Straddling the double life calls for consistency, if not discipline. Even though passengers rarely look at him closely enough to notice the rustic Salman in him, 30-year-old Khanna makes sure his fans don’t ignore him by regularly mouthing the actor’s angry dialogues in a burst of five to six videos that he posts in one go. “This takes about an hour and a half and I usually do this after coming back from 12 hours of riding my rickshaw in the heat,” says the bhai jaan from Kalka village. Not everyone is comfortable with being perceived as carbon copies. This is why 24-year-old model Alina Rai declares: “I don’t see myself as associated with Katrina or as her lookalike.” However, Rai’s newly acquired manager hints at “meetings” with Bollywood celebrities.

Arora — who has amassed over four million fans as Kohli and landed many offers including TV and gigs — frequently stumbles upon comments that ridicule him for using Kohli as his meal ticket. But he has learnt to shut them out just as he did the bullies on the cricket ground during his days in the under-16 district-level team a few years ago. “What’s Kohli doing here? Why’s he bowling with his left hand?” the seniors would derisively ask as Arora, a formerly chubby left arm spinner, got ready to bowl. “Just like Kohli sir, I’ve stopped reading and replying to comments,” says Arora, who has mastered the skipper’s “aggressive” on-field game face so much so that “people now think I am arrogant.” The 24-year-old himself nurtured the same stereotype about his “mirror image” until he met the skipper on the sets of an ad recently and was astonished to discover Kohli’s “down-toearth” self.

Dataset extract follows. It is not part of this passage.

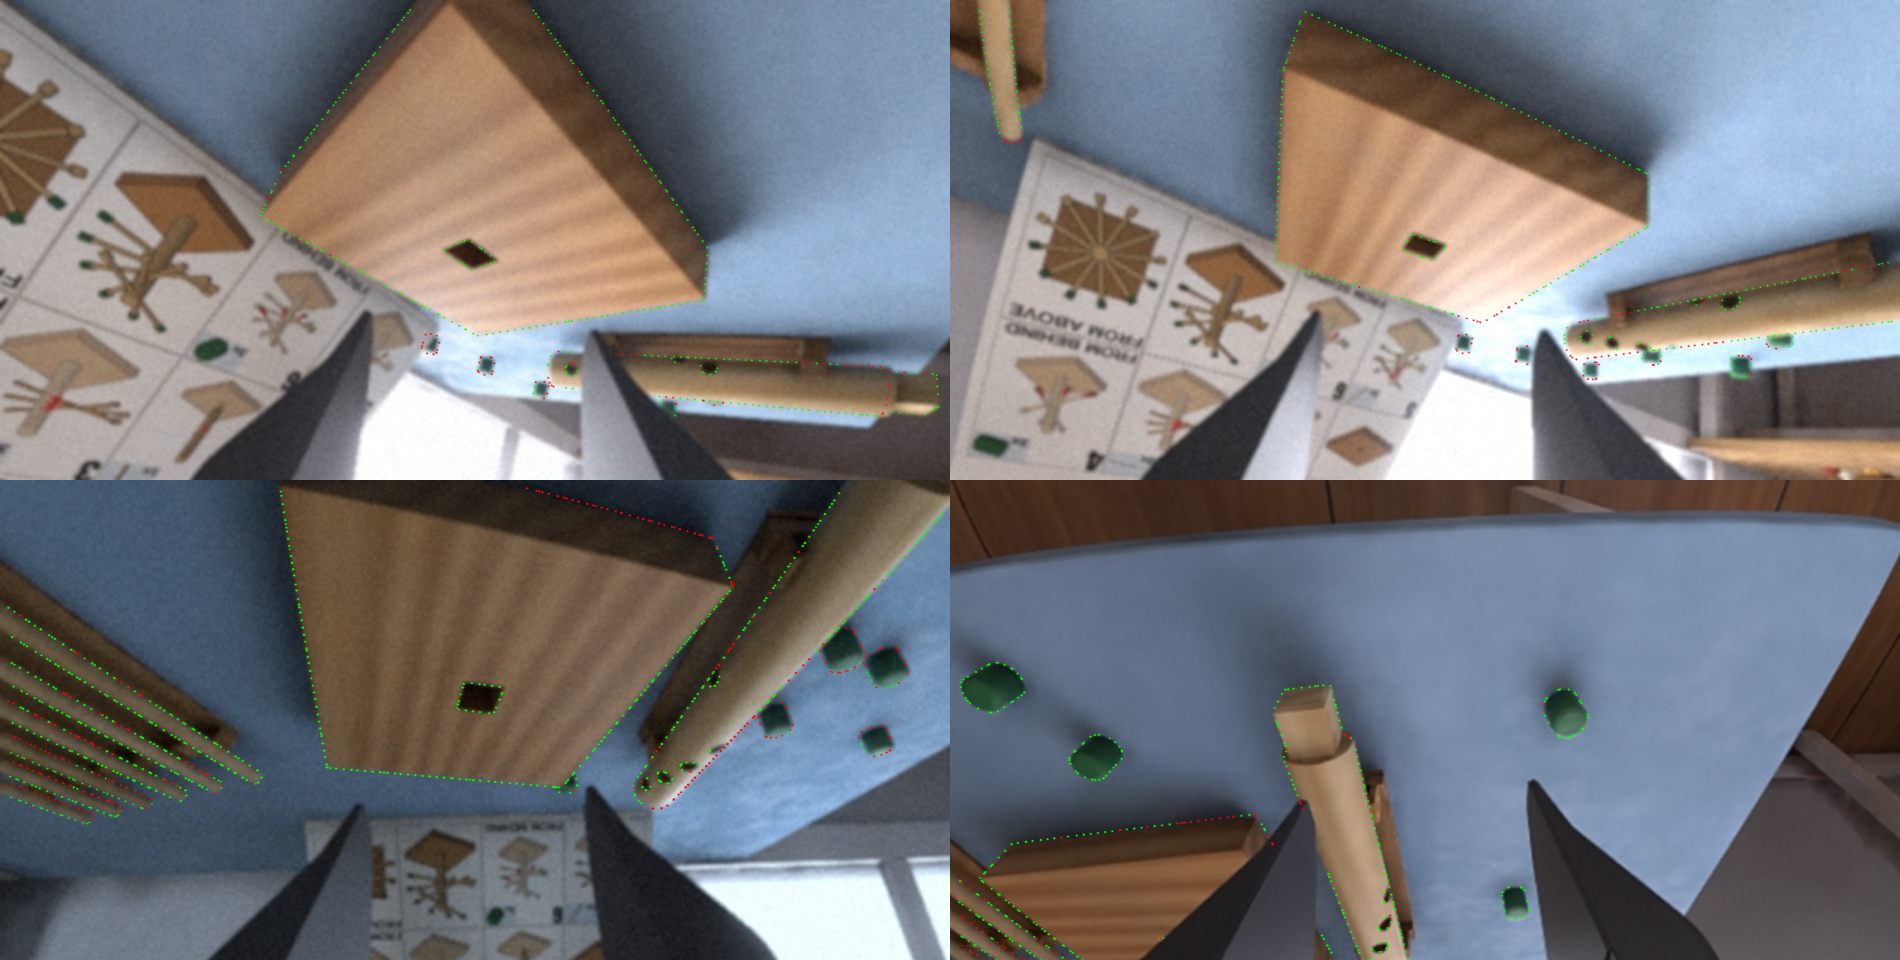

But imitation can be an expensive affair. Arora, an aspiring dietitian, can’t afford Kohli’s vegan lifestyle but studiously maintains a gym and chiefly fruits-and-vegetables diet regimen that keeps both his body and his pockets light. Forty-seven-year-old Pedwa — who has been honing his Amitabh voice for 30 years by watching every Bachchan movie and writing down dialogues in a notebook — has enraged his parents on many occasions with his costly obsession. Even now, Pedwal — a father of two — spends close to Rs 35,000 a month on costumes and makeup. “You’d think I am mad. I have 55 costumes in my cupboard,” says Pedwal.

The viral fame sometimes leads to opportunities. Pedwal —who is playing Bachchan’s body double in an upcoming Marathi film -- has travelled to Israel, Dubai, Mauritius and Qatar while Jam — who has yet to properly monetise his lipsyncing videos as a Ranveer Singh rip-off — hopes to commercialise his new-found love of acting. “I would love to get into the Bollywood line. It’s just a matter of getting that one big opportunity,” says the Jio employee whose caller tune speaks for his state of mind — apna time aayega.